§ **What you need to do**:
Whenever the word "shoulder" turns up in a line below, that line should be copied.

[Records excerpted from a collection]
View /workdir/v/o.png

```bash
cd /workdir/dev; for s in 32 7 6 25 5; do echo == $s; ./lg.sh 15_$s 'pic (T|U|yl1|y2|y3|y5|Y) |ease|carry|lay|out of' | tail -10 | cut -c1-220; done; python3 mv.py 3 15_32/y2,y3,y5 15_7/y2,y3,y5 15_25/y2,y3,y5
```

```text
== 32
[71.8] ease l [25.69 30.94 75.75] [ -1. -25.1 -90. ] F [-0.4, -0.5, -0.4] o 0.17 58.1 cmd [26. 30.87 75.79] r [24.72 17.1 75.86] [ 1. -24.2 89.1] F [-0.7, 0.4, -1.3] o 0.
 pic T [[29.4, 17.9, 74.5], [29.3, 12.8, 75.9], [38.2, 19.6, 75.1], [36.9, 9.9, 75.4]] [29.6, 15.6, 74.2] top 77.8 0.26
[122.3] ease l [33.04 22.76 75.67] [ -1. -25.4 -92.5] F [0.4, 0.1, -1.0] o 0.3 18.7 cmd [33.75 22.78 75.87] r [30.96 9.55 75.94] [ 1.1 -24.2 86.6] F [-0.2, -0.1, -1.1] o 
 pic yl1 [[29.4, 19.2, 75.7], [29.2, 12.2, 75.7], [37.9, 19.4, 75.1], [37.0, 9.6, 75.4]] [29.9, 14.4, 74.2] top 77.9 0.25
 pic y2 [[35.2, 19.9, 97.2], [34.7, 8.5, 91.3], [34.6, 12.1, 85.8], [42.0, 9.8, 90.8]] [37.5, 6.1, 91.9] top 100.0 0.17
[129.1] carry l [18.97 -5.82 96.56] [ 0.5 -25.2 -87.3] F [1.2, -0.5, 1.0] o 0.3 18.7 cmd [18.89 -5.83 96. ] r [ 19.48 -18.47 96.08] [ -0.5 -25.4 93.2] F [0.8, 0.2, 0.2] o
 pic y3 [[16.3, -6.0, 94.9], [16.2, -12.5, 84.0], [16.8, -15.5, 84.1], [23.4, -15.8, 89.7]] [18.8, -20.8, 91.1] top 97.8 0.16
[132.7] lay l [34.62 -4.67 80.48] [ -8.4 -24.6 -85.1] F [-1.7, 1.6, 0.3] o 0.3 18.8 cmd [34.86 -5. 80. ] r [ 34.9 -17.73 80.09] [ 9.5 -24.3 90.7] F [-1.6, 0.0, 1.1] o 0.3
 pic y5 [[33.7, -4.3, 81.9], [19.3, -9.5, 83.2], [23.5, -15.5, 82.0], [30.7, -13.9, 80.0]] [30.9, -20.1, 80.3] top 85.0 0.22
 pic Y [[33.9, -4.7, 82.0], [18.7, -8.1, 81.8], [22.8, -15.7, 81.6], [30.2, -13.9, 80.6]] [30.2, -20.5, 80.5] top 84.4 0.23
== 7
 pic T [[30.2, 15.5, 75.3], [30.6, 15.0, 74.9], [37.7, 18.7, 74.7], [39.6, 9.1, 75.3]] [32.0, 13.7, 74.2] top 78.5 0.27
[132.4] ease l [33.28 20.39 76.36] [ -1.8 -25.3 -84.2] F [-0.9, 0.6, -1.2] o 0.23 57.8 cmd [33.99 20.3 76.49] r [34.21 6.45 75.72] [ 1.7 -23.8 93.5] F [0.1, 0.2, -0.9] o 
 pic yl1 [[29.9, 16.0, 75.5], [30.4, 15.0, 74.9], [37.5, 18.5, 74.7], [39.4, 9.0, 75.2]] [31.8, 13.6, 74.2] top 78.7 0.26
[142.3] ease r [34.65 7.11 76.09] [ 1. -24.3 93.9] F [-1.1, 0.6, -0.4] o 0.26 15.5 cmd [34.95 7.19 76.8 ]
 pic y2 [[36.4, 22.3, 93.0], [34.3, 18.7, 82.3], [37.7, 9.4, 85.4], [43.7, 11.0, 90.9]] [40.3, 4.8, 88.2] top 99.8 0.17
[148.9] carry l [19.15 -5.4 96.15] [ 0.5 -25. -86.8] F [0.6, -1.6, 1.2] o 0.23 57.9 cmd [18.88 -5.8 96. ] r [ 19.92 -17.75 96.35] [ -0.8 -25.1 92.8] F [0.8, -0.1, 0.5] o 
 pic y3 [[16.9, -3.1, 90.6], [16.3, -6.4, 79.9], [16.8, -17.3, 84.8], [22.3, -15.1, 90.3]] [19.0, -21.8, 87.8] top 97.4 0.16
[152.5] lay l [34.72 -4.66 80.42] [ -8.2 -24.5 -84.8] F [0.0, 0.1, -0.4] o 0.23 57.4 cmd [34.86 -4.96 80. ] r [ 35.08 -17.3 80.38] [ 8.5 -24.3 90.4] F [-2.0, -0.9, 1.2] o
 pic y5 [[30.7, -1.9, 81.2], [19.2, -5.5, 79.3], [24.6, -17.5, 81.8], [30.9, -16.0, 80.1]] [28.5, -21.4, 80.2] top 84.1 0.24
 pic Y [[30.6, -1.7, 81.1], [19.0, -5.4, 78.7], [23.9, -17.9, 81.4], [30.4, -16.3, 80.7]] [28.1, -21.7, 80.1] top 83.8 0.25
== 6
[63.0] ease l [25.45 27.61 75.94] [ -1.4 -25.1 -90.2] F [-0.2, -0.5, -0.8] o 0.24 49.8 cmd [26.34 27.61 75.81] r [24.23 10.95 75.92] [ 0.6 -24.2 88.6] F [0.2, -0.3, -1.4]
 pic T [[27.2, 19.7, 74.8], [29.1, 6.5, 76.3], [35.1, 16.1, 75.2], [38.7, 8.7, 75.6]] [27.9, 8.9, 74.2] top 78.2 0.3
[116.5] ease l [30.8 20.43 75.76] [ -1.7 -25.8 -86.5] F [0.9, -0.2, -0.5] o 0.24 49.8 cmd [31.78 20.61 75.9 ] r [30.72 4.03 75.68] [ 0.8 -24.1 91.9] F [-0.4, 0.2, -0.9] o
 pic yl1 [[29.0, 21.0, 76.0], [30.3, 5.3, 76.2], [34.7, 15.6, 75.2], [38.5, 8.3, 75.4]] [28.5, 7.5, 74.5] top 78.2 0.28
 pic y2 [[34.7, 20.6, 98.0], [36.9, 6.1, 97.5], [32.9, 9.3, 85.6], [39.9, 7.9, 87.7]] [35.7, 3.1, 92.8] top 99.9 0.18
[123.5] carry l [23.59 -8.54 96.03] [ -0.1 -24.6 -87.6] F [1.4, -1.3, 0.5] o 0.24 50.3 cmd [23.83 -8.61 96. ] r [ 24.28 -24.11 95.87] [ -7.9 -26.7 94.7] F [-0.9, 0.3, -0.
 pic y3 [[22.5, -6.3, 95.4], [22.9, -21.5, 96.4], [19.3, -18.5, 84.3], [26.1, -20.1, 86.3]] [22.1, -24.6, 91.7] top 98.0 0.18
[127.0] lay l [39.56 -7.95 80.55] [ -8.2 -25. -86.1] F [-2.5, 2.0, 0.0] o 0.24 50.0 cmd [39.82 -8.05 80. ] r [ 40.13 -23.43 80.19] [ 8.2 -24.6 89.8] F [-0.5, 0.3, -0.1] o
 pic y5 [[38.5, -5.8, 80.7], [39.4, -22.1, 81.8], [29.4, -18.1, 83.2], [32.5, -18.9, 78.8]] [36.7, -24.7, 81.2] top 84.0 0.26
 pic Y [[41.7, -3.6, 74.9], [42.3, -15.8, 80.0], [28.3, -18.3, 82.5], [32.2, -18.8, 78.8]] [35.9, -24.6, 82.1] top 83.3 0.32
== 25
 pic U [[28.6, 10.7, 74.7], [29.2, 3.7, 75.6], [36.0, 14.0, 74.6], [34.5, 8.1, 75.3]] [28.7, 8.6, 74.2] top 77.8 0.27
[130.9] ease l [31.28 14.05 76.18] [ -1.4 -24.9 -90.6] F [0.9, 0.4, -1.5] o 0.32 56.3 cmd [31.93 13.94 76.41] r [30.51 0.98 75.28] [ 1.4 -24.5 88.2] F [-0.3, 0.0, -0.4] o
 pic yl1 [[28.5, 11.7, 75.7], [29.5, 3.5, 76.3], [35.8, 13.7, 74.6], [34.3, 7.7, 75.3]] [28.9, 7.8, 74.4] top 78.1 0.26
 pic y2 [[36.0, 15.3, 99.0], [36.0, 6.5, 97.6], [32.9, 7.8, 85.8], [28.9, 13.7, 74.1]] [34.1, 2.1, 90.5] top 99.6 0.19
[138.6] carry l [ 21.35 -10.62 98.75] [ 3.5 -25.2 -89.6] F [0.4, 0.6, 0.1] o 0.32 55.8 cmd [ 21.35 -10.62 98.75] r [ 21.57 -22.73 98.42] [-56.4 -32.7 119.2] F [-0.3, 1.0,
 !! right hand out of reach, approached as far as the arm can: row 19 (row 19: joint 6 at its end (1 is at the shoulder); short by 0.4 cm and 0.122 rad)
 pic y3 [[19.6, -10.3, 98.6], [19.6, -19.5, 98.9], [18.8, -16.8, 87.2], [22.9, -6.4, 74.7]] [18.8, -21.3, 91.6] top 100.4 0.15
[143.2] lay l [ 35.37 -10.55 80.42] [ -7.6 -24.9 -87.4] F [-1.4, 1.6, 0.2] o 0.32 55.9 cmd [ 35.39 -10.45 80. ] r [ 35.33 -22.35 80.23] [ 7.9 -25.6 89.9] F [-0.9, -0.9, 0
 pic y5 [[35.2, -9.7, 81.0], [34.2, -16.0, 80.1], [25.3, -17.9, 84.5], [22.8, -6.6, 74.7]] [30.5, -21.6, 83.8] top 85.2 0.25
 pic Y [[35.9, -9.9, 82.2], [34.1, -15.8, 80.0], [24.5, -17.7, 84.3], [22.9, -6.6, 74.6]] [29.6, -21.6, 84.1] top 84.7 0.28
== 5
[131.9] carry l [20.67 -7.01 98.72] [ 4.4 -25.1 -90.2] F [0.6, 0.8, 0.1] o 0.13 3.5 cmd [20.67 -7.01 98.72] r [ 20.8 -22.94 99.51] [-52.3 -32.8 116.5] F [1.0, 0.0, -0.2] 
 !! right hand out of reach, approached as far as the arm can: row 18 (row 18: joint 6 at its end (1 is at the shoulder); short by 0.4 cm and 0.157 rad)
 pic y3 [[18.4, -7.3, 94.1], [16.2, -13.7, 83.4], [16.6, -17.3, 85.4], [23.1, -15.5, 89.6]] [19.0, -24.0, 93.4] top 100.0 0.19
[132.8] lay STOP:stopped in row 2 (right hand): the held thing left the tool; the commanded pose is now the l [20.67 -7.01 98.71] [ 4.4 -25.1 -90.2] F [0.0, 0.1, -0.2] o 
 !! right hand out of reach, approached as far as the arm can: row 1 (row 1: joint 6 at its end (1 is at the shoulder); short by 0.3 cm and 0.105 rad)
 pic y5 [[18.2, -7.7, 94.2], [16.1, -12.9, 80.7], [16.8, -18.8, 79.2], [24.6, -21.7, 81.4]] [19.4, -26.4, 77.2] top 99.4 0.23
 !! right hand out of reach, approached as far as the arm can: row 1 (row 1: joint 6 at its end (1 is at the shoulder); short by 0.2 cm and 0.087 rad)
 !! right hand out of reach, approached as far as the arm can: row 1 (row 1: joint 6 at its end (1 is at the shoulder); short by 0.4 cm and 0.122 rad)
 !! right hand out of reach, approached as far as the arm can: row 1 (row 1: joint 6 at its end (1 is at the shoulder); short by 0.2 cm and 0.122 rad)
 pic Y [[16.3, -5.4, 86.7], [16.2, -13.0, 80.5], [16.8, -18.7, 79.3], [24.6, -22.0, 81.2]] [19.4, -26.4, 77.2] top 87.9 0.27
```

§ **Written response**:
 !! right hand out of reach, approached as far as the arm can: row 19 (row 19: joint 6 at its end (1 is at the shoulder); short by 0.4 cm and 0.122 rad)
 !! right hand out of reach, approached as far as the arm can: row 18 (row 18: joint 6 at its end (1 is at the shoulder); short by 0.4 cm and 0.157 rad)
 !! right hand out of reach, approached as far as the arm can: row 1 (row 1: joint 6 at its end (1 is at the shoulder); short by 0.3 cm and 0.105 rad)
 !! right hand out of reach, approached as far as the arm can: row 1 (row 1: joint 6 at its end (1 is at the shoulder); short by 0.2 cm and 0.087 rad)
 !! right hand out of reach, approached as far as the arm can: row 1 (row 1: joint 6 at its end (1 is at the shoulder); short by 0.4 cm and 0.122 rad)
 !! right hand out of reach, approached as far as the arm can: row 1 (row 1: joint 6 at its end (1 is at the shoulder); short by 0.2 cm and 0.122 rad)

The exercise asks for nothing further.